Peptides may also fail to resolve well in separation (e.g., liquid
chromatography), or adhere to glass or plastic ware. Accordingly,
those peptides from the PD-L1 protein that can be detected in a
Liquid Tissue.TM. lysate (e.g., the peptides in Tables 1 and 2)
prepared from a formalin fixed tissue sample are the peptides for
which SRM/MRM assays can be employed in a PD-L1 protein SRM/MRM
assay. In one embodiment the protease employed in the simultaneous
preparation of fragments of the PD-L1 protein in a single sample
will be trypsin.
[0029] PD-L1 peptides found in various embodiments described herein
(e.g., Tables 1 and/or 2) were derived from the PD-L1 protein by
trypsin digestion of all the proteins within a complex Liquid
Tissue.TM. lysate prepared from cells procured from formalin fixed
cancer tissue. Unless noted otherwise, in each instance the
protease was trypsin. The Liquid Tissue.TM. lysate was then
analyzed by mass spectrometry to determine those peptides derived
from the PD-L1 protein that are detected and analyzed by mass
spectrometry. Identification of a specific preferred subset of
peptides for mass spectrometric analysis is based on: 1)
experimental determination of which peptide or peptides from a
protein ionize in mass spectrometry analyses of Liquid Tissue.TM.
lysates; and 2) the ability of the peptide to survive the protocol
and experimental conditions used in preparing a Liquid Tissue.TM.

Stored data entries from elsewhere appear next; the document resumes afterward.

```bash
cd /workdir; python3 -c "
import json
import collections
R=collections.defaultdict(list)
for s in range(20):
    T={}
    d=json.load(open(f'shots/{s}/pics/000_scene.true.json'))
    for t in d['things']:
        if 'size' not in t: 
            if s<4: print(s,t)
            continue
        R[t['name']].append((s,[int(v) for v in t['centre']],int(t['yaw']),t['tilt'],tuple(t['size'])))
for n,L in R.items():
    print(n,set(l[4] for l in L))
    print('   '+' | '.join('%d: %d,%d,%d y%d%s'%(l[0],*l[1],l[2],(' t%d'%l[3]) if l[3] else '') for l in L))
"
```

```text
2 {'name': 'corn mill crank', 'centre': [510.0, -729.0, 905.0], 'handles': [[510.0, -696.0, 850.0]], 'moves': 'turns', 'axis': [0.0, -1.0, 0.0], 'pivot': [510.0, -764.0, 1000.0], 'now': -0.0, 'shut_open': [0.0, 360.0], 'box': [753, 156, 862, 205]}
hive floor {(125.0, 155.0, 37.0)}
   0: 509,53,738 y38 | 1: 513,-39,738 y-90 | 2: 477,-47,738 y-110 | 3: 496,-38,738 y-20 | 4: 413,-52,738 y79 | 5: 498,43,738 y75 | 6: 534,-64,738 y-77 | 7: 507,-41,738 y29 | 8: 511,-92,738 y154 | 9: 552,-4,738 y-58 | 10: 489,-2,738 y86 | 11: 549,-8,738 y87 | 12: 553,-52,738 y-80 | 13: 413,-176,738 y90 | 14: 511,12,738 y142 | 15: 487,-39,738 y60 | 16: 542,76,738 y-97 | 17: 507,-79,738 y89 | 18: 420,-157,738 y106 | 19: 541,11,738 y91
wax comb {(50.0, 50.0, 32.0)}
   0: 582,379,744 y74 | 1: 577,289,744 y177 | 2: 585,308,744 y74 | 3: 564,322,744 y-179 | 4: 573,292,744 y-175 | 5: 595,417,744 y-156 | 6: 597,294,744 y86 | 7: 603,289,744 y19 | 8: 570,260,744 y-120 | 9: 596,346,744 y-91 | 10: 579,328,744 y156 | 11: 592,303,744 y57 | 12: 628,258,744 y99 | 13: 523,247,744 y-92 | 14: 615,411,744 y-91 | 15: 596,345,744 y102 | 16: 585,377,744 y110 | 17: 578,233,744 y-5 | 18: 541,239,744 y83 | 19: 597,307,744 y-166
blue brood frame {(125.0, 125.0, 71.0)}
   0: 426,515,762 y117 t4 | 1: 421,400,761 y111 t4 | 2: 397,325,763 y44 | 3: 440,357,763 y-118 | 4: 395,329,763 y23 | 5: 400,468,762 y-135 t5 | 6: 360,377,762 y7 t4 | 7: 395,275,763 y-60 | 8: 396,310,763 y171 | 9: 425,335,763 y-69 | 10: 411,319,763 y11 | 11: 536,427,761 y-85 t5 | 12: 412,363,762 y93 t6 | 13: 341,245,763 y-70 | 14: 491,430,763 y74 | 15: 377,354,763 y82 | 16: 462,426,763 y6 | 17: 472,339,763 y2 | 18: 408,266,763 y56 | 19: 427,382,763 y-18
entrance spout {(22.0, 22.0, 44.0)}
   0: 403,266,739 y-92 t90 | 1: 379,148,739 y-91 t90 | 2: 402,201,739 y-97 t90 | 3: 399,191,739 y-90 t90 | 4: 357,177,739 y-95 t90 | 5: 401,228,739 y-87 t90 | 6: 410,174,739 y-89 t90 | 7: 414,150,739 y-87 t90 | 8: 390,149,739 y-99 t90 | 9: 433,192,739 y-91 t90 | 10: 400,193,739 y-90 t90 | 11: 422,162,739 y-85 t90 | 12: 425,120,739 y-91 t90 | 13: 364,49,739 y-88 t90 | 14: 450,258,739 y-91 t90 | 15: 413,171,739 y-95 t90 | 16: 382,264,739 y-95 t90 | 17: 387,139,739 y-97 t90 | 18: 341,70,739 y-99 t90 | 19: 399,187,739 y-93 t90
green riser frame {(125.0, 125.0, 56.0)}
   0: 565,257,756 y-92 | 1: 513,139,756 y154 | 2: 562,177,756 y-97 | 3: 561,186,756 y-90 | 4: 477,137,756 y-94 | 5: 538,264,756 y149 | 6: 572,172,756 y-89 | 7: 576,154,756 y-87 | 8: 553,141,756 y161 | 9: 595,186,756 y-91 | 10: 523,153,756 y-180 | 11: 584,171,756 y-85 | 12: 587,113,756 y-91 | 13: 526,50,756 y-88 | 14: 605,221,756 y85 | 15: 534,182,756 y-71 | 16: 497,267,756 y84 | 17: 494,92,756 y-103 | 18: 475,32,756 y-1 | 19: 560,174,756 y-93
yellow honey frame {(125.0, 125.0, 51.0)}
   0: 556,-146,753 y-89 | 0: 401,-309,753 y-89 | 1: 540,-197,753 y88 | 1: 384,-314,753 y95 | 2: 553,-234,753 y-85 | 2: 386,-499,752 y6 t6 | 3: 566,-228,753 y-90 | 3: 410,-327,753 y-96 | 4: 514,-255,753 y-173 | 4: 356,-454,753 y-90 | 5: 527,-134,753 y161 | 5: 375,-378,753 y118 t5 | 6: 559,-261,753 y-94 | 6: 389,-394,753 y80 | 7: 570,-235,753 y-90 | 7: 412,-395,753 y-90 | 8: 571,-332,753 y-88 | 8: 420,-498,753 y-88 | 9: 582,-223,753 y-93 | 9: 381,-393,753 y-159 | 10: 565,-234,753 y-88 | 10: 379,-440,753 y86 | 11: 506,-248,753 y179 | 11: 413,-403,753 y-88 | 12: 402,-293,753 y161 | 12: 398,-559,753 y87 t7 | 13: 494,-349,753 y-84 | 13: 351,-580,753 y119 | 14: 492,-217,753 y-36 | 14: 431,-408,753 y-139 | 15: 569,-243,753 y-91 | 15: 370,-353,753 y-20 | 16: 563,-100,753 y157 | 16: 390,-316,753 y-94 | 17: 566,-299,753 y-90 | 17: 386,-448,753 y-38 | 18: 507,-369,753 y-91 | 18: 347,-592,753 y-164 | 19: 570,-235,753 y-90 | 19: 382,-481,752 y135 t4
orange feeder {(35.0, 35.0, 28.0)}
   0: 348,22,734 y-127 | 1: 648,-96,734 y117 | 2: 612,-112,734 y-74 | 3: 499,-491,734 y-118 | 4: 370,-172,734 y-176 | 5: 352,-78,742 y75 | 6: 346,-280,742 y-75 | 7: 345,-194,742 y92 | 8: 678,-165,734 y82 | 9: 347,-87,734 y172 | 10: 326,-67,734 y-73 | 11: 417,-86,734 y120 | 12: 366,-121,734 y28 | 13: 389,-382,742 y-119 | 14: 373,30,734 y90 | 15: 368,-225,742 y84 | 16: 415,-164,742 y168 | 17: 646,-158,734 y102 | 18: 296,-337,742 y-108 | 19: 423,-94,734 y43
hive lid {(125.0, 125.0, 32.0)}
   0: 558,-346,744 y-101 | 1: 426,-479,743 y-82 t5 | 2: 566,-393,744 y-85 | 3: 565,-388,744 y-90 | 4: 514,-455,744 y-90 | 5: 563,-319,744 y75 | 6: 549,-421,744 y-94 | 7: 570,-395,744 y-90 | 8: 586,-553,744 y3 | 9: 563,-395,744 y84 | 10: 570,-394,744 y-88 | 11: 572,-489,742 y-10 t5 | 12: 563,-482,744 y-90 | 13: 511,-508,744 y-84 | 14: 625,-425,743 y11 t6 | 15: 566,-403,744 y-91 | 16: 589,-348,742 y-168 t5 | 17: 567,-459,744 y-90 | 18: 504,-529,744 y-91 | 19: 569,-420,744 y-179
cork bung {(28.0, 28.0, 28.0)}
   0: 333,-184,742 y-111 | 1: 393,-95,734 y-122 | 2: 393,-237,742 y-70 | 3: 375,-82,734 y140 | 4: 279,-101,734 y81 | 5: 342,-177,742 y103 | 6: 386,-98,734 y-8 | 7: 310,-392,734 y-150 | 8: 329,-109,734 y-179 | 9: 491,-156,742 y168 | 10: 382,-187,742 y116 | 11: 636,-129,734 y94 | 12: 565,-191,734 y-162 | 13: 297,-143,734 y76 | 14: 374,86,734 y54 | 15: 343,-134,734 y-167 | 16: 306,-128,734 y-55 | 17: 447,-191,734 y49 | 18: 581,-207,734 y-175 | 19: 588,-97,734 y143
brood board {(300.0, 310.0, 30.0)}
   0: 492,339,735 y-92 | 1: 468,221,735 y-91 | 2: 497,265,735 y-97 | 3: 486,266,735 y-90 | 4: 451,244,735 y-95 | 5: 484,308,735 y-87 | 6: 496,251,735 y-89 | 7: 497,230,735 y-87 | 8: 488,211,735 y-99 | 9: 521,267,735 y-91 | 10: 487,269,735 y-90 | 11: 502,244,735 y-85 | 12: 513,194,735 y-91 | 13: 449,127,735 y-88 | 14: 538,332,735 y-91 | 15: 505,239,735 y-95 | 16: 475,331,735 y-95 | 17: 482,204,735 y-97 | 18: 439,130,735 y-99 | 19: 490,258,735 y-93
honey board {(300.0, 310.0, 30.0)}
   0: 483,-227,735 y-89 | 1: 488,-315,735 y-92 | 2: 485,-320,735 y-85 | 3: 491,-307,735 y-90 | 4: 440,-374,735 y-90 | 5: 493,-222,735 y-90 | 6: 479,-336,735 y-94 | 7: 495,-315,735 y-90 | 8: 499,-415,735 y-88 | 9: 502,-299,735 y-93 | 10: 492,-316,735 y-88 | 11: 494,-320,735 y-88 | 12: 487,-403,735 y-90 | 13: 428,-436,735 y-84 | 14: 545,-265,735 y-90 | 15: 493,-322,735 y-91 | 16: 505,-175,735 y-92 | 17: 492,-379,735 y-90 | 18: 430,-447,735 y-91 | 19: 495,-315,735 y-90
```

lysate. This latter property extends not only to the amino acid
sequence of the peptide but also to the ability of a modified amino
acid residue within a peptide to survive in modified form during
the sample preparation.
[0030] Protein lysates from cells procured directly from formalin
(formaldehyde) fixed tissue were prepared using the Liquid
Tissue.TM. reagents and protocol that entails collecting cells into
a sample tube via tissue microdissection followed by heating the
cells in the Liquid Tissue.TM. buffer for an extended period of
time. Once the formalin-induced cross linking has been negatively
affected, the tissue/cells are then digested to completion using a
protease, such as, in a non-limiting example, the protease trypsin.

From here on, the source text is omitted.